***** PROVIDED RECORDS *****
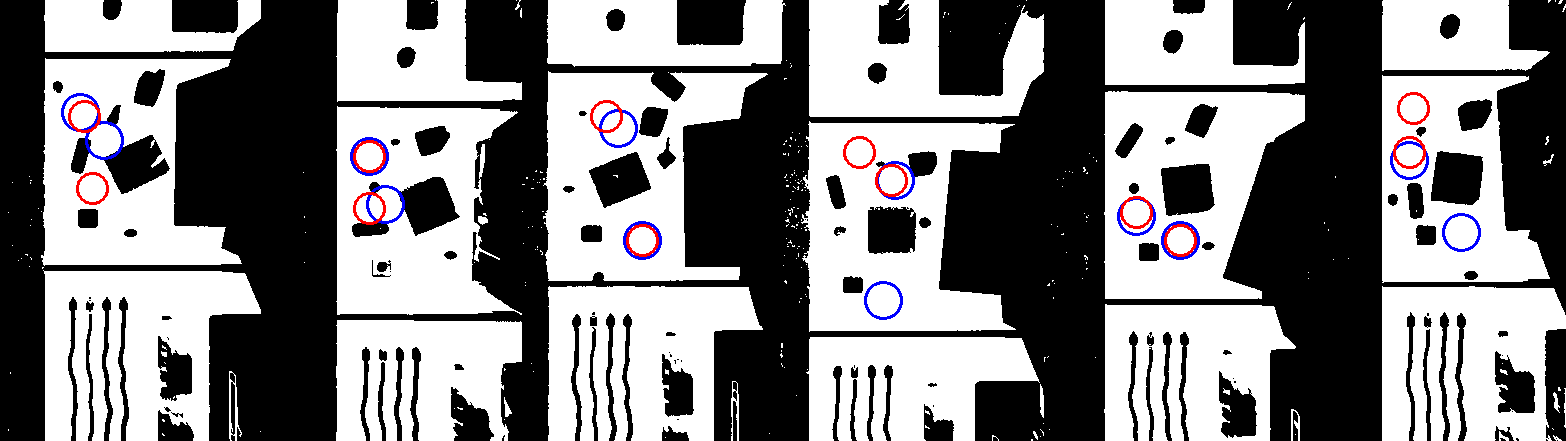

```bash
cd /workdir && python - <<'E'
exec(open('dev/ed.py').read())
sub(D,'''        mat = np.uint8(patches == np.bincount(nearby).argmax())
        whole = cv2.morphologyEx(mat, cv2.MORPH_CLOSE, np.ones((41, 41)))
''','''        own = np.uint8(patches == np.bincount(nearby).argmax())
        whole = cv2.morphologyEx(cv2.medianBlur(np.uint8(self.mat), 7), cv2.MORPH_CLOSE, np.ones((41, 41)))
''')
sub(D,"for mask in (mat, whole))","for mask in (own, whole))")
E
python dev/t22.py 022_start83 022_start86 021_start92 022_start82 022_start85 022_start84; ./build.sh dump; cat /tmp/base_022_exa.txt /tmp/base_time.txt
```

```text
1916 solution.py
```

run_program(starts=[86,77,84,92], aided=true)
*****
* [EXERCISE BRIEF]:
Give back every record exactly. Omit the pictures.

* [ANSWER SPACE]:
```bash
cd /workdir && python - <<'E'
exec(open('dev/ed.py').read())
sub(D,'''        mat = np.uint8(patches == np.bincount(nearby).argmax())
        whole = cv2.morphologyEx(mat, cv2.MORPH_CLOSE, np.ones((41, 41)))
''','''        own = np.uint8(patches == np.bincount(nearby).argmax())
        whole = cv2.morphologyEx(cv2.medianBlur(np.uint8(self.mat), 7), cv2.MORPH_CLOSE, np.ones((41, 41)))
''')
sub(D,"for mask in (mat, whole))","for mask in (own, whole))")
E
python dev/t22.py 022_start83 022_start86 021_start92 022_start82 022_start85 022_start84; ./build.sh dump; cat /tmp/base_022_exa.txt /tmp/base_time.txt
```

```text
1916 solution.py
```

run_program(starts=[86,77,84,92], aided=true)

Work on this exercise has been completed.